The church was reconstituted on 11 September, 1787. James Matthews was the pastor and Sanders Walker & Josiah Taylor were the Presbytery. Significantly in the history of the Georgia Baptists, the Hephzibah Association was organized here and the first plans for Mercer University were proposed. This is the fourth church to stand on or near this same site. The first was of logs, the second was framed and completed in 1807 at a cost of about three hundred dollars. The third was built of brick in 1830, costing about four thousand dollars. Quite a sum in those days and a rural, brick church in 1830 would have been very unusual. Only the wealthy planter class could complete such a project. However, because of some defect in construction it was deemed unsafe and at some point and gave way to the present building. Maybe the brick making skills left something to be desired in 1830. Some important events have occurred at Buckhead Church. Here the Hephzibah Association was organized in 1794. The Georgia Baptist Convention met there in 1831 for its annual session and adopted a resolution to establish a classical and theological school known today as Mercer University. Bishop Frances Asbury, first American Bishop of the Methodist Church, preached at Buckhead on January 23, 1793.

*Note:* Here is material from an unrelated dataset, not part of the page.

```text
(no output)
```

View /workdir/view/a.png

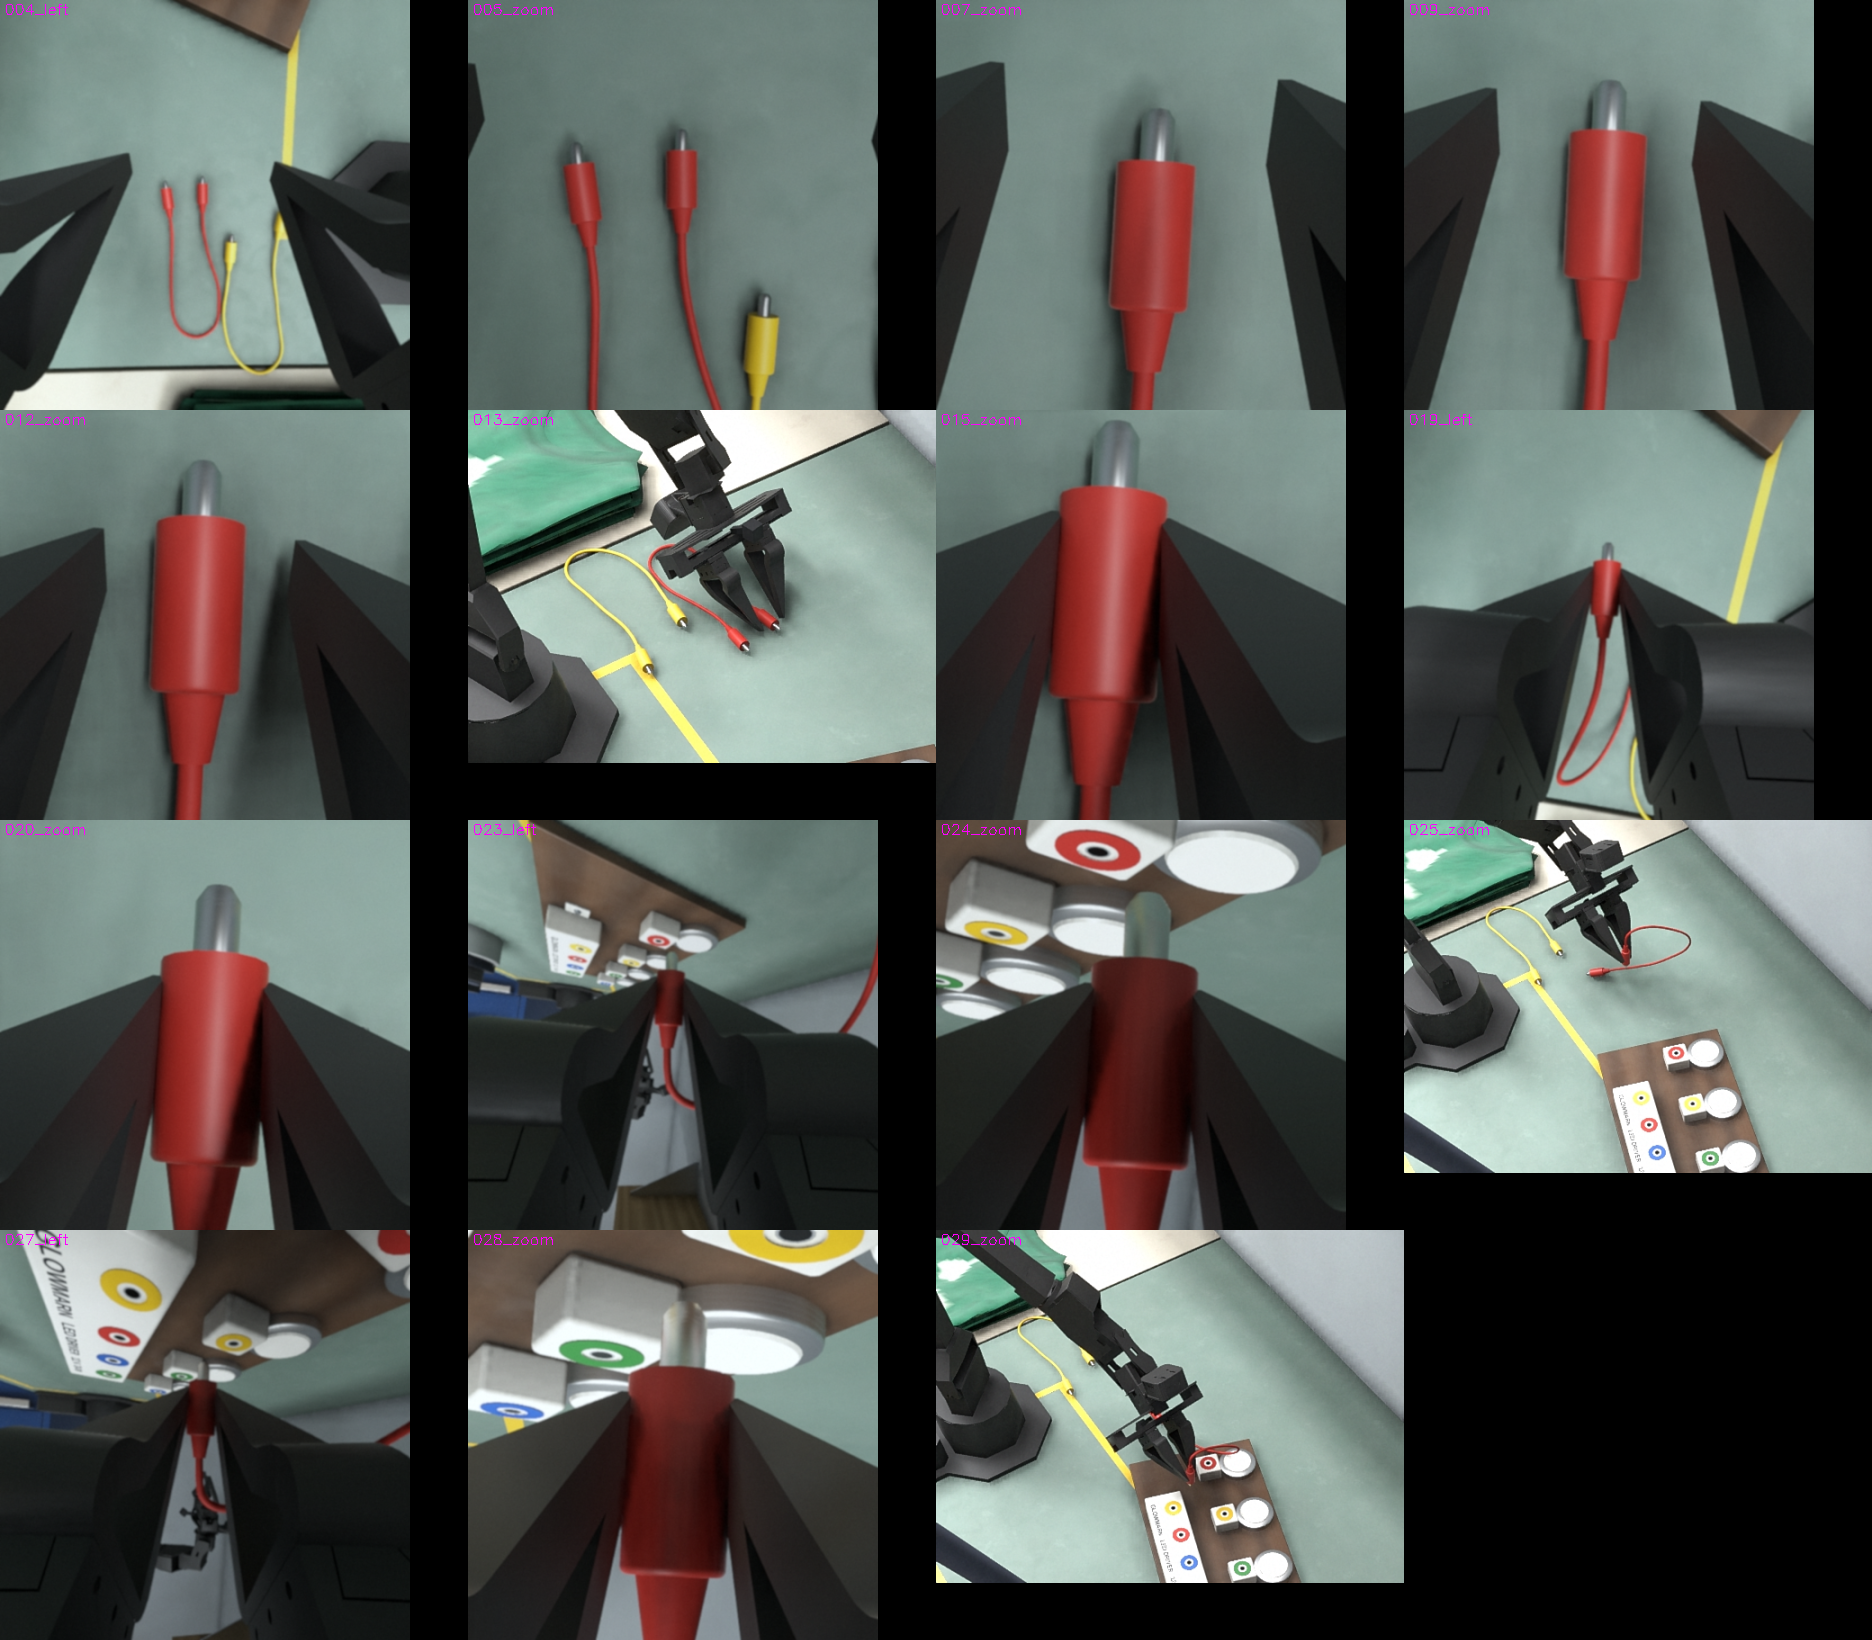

Big Buckhead Church was also the scene of fierce cavalry action resulting in a Confederate victory during Sherman’s March to the Sea. On Nov. 28, 1864, the Union Army 3rd Cavalry Division under Brig. Gen. J. L. Kilpatrick was driven south from Waynesboro by the Confederate Cavalry troops under Maj. Gen. Joseph Wheeler. Retreating under constant harassment by Wheeler’s men. Kilpatrick´s command crossed Buckhead Creek east of the church. Wheeler moved upstream, effected his crossing, and again attacked Kilpatrick´s command which was entrenched about three miles west of the church near Reynolds plantation. As darkness sat in, Gen. Kilpatrick managed to extricate his command and retreated six miles toward Louisville where Sherman’s left wing was encamped. Wheeler then resumed his mission of attacking Union foraging parties which were attempting to strip the countryside of animals and provisions.